287. Find the Duplicate Number
mediumAsked at BloombergAn array of n+1 integers in [1, n] contains exactly one duplicate. Find it without modifying the array and in O(1) extra space. Bloomberg uses this as a classic 'two constraints, no obvious trick' problem to see if you reach for Floyd's cycle detection.
By Sam K., Founder, InterviewChamp.AI · Last verified
Source citations
Public interview reports confirming this problem appears in Bloomberg loops.
- Glassdoor (2026-Q1)— Bloomberg SWE onsite reports cite this as a recurring 'multiple constraints' problem.
- Blind (2025-12)— Bloomberg new-grad reports highlight the O(1) space constraint as the actual grading criterion.
Problem
Given an array of integers nums containing n + 1 integers where each integer is in the range [1, n] inclusive.
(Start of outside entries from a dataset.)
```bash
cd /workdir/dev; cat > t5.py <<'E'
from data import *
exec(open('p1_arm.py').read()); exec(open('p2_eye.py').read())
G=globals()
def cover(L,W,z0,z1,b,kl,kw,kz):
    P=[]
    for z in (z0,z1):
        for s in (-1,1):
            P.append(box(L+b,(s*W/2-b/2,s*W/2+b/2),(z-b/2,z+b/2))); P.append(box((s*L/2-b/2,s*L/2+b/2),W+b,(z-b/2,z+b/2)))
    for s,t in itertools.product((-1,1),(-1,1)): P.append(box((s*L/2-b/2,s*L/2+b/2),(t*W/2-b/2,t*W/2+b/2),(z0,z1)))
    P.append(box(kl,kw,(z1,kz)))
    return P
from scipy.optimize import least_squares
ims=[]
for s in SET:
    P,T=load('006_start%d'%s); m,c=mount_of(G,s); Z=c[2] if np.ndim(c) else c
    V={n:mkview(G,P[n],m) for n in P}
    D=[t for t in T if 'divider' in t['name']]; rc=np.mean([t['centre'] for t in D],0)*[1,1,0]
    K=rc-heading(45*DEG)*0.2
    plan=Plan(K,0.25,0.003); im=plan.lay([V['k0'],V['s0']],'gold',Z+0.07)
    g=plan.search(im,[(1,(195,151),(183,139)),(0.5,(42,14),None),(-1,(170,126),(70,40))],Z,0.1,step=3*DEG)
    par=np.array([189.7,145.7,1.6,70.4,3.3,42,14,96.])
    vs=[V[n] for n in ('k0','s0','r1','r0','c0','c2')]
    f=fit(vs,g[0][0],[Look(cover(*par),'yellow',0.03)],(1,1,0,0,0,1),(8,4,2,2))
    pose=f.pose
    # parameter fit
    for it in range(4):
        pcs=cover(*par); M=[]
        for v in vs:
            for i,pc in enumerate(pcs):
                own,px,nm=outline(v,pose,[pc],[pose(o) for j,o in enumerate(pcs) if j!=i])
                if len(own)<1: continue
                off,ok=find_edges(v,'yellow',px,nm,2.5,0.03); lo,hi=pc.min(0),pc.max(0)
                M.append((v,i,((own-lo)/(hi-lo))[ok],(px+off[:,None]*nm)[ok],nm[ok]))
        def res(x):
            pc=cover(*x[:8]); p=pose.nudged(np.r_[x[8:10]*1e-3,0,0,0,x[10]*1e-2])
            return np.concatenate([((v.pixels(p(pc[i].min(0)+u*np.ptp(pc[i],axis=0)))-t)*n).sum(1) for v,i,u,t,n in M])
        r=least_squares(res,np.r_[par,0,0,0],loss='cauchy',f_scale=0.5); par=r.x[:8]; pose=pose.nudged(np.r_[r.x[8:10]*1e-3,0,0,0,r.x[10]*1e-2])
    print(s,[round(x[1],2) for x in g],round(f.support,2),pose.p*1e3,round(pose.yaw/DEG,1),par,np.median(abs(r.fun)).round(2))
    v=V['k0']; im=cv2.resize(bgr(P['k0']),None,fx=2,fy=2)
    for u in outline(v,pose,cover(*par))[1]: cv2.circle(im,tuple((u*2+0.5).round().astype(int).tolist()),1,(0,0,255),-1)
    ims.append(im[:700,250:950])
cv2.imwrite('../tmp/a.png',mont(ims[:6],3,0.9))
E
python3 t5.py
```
There is only one repeated number in nums, return this repeated number. You must solve the problem without modifying the array nums and uses only constant extra space.
Constraints
1 <= n <= 10^5nums.length == n + 11 <= nums[i] <= nAll the integers in nums appear only once except for precisely one integer which appears two or more times.
Examples
Example 1
nums = [1,3,4,2,2]2Example 2
nums = [3,1,3,4,2]3Approaches
1. Floyd's cycle detection (tortoise + hare)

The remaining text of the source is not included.